Hinds County GOP Chairman Pete Perry on Tuesday said only 300 to 350 questionable votes were found as the Chris McDaniel and Thad Cochran campaigns scoured records of more than 25,000 votes cast in the county in their primary runoff. Perry said he believes McDaniel’s claims of 1,500 or more potentially illegal votes — and voter fraud — in Hinds County has been “debunked.” “I guess inflation occurs in campaigns with numbers just as it does with egos,” Perry said at a press conference at the county courthouse Tuesday. McDaniel and his campaign have claimed there were widespread irregularities and voter fraud in Hinds County and statewide. They appear to be working toward a legal challenge of the runoff. Six-term incumbent U.S. Sen. Cochran defeated McDaniel in the runoff by 7,667 votes, winning 51 percent of more than 382,000 votes statewide.

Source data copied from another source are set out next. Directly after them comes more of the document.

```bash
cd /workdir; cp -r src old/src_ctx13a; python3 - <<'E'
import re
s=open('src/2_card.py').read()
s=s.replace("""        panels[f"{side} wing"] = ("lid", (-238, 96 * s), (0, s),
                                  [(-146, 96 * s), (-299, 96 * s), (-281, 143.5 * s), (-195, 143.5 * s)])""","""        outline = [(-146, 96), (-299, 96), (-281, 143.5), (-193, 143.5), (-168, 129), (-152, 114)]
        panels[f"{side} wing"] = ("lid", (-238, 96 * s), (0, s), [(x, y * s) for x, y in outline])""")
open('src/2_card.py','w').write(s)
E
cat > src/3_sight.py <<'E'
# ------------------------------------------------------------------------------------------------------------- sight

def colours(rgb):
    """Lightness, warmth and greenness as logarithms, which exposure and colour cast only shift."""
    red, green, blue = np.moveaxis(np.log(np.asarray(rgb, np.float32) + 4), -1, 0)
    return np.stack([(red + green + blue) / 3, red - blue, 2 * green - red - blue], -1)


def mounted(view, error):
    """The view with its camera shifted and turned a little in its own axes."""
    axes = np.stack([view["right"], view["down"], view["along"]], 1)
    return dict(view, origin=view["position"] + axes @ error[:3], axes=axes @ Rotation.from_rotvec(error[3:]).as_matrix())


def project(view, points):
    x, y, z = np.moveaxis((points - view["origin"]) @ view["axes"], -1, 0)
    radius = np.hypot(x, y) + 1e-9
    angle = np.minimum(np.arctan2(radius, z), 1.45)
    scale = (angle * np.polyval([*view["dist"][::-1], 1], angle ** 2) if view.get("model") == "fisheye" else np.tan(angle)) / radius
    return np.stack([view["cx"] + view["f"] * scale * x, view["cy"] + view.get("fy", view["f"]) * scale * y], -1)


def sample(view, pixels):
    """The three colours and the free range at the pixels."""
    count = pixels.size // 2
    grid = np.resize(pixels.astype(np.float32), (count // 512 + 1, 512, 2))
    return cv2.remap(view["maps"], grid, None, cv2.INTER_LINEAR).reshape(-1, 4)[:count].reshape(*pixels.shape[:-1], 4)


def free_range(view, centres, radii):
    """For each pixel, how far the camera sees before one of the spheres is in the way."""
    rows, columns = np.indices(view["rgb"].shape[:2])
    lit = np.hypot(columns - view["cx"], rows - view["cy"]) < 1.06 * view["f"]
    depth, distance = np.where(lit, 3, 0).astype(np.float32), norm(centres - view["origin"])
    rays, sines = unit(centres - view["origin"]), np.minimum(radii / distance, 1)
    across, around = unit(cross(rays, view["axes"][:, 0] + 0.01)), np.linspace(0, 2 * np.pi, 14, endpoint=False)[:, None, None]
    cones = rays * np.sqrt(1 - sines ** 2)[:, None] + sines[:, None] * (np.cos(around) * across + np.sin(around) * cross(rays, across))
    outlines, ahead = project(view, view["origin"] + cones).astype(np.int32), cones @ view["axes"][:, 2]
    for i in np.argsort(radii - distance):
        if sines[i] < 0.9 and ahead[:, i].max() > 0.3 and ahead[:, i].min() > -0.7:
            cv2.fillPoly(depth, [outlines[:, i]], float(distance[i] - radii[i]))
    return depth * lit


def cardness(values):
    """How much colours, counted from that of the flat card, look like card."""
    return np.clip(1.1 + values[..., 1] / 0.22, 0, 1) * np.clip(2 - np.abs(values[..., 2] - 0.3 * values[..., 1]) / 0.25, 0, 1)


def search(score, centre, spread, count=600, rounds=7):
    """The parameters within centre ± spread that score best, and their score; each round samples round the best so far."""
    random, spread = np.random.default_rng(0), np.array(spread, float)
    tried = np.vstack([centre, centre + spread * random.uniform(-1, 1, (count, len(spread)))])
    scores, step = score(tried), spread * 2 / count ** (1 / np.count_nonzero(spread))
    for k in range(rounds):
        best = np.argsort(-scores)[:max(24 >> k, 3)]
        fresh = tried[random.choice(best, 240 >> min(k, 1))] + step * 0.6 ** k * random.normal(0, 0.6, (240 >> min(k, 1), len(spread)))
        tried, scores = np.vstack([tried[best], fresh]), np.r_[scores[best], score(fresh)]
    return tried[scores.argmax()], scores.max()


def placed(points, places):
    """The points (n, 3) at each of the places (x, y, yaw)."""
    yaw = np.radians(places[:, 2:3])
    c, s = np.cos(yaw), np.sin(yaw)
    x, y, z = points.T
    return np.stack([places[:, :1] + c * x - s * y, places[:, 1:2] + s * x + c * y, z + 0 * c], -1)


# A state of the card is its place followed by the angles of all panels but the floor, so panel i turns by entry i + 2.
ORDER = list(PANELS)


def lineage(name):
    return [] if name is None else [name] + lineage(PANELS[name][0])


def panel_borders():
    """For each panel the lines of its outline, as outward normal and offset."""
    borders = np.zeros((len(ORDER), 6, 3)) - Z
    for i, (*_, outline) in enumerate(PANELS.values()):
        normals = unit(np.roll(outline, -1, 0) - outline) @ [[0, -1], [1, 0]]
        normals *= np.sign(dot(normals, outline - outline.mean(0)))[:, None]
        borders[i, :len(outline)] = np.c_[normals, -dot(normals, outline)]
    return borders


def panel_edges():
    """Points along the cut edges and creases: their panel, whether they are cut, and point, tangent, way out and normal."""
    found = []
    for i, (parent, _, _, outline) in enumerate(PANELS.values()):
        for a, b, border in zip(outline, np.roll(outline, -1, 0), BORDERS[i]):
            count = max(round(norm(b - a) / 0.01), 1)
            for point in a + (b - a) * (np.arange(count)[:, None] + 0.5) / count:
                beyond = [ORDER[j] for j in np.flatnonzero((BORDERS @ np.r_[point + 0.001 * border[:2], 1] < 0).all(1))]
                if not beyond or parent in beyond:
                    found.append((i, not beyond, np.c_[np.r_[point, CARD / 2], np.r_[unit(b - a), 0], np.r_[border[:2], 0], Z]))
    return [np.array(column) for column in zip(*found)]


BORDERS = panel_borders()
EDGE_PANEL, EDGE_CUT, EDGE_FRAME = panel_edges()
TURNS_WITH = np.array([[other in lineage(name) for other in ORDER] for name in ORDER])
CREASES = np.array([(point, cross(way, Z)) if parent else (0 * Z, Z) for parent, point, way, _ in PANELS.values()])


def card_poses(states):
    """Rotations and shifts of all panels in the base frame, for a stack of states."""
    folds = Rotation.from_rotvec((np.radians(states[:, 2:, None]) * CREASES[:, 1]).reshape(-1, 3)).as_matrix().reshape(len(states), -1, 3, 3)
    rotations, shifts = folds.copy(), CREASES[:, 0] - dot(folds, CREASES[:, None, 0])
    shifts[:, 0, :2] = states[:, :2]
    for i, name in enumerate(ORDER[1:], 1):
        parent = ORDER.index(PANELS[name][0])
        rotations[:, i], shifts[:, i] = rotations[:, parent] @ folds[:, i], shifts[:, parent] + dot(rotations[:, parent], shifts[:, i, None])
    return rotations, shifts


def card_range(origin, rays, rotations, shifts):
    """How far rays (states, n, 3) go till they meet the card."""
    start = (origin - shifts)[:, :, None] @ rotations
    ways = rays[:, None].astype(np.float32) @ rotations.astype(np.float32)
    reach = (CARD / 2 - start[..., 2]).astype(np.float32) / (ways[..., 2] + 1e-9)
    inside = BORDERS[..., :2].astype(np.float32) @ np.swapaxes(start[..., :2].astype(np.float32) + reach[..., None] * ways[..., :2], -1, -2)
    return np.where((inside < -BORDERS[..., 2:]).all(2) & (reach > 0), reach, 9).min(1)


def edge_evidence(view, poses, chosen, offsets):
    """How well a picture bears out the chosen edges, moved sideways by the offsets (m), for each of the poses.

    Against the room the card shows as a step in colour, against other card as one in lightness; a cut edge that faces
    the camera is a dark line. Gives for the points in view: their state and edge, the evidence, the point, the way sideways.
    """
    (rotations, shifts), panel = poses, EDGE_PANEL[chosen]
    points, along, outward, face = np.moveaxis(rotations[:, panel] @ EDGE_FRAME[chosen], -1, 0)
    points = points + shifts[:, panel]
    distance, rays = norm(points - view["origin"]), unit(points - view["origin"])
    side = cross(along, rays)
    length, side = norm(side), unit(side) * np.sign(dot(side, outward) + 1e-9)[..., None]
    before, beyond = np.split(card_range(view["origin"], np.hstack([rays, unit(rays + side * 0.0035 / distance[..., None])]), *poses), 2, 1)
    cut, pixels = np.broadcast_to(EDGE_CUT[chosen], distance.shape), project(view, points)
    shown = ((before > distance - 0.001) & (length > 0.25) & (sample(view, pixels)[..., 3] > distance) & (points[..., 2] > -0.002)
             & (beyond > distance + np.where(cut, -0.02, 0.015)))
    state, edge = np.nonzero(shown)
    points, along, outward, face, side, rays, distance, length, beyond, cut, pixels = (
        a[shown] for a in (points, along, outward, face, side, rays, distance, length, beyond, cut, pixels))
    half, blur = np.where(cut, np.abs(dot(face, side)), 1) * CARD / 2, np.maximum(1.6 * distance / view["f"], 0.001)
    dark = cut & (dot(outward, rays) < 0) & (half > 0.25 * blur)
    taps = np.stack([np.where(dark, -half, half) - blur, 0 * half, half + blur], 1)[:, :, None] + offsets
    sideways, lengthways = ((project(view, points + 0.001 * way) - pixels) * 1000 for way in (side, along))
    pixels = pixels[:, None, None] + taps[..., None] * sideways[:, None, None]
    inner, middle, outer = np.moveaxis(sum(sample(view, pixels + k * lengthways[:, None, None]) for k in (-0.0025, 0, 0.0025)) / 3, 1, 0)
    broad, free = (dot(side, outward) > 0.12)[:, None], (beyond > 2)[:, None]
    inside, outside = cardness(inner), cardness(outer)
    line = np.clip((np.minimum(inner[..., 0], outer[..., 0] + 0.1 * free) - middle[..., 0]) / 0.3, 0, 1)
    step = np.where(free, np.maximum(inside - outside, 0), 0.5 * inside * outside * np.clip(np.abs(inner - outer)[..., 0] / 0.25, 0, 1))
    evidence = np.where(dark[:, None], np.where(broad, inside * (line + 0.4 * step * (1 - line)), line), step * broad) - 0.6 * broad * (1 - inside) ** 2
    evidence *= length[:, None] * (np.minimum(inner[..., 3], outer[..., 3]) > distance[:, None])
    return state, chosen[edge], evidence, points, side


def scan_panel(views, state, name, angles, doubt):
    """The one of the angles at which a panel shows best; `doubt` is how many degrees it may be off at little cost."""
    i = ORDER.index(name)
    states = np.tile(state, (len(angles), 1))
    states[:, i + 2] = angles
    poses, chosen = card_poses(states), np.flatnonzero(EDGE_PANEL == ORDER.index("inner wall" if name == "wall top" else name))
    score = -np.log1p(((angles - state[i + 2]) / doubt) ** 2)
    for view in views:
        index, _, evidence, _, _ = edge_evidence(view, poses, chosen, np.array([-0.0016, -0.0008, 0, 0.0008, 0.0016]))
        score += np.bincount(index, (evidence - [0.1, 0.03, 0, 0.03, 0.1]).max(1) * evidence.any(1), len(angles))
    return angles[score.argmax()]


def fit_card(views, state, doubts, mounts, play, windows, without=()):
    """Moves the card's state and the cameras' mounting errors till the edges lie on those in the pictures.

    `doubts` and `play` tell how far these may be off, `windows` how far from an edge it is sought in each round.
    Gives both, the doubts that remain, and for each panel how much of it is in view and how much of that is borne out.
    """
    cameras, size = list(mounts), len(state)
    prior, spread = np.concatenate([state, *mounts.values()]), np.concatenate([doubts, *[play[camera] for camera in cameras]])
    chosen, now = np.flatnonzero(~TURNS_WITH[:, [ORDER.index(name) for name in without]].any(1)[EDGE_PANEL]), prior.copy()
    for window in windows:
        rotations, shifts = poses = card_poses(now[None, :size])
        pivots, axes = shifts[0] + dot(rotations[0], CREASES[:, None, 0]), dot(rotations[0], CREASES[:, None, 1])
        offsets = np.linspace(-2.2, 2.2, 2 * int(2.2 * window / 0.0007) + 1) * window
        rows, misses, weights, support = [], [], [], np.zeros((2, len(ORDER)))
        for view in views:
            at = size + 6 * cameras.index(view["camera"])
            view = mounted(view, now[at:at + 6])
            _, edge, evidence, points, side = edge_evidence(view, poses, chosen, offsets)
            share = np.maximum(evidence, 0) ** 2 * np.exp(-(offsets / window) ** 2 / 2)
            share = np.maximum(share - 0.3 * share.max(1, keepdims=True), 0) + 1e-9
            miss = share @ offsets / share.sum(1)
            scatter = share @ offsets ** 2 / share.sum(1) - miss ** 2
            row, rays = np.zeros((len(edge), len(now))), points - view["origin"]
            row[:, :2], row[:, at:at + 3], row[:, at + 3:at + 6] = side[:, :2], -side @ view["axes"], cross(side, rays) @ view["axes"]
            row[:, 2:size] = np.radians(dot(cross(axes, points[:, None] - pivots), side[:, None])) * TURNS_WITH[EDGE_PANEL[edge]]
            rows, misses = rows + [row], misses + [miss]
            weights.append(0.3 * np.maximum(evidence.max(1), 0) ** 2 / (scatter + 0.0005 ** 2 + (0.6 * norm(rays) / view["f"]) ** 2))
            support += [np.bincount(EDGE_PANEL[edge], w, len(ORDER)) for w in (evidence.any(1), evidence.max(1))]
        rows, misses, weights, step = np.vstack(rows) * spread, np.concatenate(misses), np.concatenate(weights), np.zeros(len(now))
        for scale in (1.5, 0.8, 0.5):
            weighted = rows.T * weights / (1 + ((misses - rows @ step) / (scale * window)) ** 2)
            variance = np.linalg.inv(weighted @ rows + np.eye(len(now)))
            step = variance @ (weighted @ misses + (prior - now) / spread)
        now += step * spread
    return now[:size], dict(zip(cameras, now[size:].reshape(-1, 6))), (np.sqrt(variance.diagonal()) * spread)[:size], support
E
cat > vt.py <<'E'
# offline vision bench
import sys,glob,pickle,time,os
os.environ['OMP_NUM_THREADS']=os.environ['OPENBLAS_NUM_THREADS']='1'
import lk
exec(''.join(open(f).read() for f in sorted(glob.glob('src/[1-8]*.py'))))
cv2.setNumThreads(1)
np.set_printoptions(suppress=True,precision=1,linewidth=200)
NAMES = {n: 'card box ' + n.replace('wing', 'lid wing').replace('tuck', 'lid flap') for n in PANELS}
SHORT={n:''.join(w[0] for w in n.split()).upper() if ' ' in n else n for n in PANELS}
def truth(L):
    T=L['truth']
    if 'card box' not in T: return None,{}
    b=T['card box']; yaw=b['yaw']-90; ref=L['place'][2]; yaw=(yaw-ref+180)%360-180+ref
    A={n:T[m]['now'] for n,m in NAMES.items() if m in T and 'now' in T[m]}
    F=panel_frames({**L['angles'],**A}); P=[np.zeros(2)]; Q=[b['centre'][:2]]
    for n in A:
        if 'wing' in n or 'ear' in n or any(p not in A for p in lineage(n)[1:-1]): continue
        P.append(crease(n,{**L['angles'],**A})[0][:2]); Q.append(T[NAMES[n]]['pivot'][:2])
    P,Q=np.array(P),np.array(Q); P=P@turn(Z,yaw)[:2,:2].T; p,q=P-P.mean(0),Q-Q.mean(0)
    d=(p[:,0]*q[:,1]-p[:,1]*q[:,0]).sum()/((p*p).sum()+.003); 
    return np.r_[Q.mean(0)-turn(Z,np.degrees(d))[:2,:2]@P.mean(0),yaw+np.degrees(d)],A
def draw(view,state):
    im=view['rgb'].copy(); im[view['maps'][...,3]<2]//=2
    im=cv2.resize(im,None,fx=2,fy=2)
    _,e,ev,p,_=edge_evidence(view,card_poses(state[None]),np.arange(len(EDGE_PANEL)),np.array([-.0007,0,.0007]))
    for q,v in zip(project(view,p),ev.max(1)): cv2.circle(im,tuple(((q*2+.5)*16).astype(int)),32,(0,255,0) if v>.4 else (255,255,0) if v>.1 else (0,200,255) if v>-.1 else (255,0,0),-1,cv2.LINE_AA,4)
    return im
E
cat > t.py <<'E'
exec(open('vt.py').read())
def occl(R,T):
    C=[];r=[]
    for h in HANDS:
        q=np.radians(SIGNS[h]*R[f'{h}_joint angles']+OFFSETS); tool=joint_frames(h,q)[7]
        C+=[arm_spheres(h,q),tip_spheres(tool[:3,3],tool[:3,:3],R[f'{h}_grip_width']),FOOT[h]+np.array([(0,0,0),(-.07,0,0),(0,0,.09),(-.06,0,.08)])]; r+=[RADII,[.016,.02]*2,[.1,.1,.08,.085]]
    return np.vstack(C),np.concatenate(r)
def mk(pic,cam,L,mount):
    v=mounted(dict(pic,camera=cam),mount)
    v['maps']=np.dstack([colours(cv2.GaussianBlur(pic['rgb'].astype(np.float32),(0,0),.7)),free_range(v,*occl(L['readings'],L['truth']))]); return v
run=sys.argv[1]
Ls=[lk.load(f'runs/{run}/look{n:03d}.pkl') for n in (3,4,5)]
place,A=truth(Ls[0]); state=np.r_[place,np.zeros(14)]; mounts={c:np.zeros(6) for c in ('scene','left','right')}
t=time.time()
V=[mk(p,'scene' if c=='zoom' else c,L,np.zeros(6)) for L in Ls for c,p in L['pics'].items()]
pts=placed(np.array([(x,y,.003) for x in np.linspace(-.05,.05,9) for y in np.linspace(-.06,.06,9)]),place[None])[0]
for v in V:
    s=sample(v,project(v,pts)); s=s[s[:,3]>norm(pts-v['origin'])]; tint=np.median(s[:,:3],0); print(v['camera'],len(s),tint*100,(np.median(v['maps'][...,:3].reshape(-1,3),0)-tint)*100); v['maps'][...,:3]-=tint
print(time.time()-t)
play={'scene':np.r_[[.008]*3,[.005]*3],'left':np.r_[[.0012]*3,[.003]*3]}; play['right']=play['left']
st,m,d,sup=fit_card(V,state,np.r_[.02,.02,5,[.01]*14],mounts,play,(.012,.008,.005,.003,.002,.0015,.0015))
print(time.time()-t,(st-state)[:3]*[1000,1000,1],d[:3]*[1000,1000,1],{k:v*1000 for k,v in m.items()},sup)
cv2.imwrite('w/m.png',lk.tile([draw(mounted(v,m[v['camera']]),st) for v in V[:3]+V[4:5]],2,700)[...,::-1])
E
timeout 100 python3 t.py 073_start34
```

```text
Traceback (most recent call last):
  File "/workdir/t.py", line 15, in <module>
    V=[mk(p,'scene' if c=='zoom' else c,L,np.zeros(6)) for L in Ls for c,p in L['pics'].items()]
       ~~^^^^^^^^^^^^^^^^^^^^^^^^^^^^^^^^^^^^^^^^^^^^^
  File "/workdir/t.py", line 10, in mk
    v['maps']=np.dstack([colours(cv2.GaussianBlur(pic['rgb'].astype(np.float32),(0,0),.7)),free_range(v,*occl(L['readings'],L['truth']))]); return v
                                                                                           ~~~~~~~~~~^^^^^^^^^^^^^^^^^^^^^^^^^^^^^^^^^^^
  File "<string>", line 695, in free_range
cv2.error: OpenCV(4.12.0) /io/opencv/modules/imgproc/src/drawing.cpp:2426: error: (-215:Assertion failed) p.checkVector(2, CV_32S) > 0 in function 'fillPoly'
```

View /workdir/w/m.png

McDaniel on Friday announced his campaign has found at least 8,300 “questionable ballots cast” and said he will hold a press conference Wednesday in Jackson “to discuss evidence we have documented and our next steps.”

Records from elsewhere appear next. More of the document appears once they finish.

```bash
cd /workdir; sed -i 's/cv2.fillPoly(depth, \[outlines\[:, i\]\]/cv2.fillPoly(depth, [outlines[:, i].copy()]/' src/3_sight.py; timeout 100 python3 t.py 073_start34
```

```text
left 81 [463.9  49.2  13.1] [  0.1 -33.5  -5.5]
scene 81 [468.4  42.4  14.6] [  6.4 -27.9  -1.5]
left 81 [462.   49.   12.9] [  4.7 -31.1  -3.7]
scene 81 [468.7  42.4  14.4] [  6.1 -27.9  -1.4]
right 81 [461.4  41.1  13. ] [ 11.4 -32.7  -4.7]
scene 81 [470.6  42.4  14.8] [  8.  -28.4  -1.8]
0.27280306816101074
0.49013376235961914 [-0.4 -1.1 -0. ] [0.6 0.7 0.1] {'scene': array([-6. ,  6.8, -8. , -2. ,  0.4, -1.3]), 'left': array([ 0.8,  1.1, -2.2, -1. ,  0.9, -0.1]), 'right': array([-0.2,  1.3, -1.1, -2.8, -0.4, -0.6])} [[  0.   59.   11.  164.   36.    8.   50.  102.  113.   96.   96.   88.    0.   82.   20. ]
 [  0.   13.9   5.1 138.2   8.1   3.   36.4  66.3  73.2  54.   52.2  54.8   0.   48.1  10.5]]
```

The McDaniel campaign has also questioned Perry’s oversight of the primary as chairman, noting his consulting company was paid about $60,000 by a pro-Cochran PAC. Perry says his company paid people for get out the vote work for the PAC, but did not make any profit, and probably worked at a loss. He said he is not prohibited as party chairman from such work and that McDaniel supporters also helped run the party primary.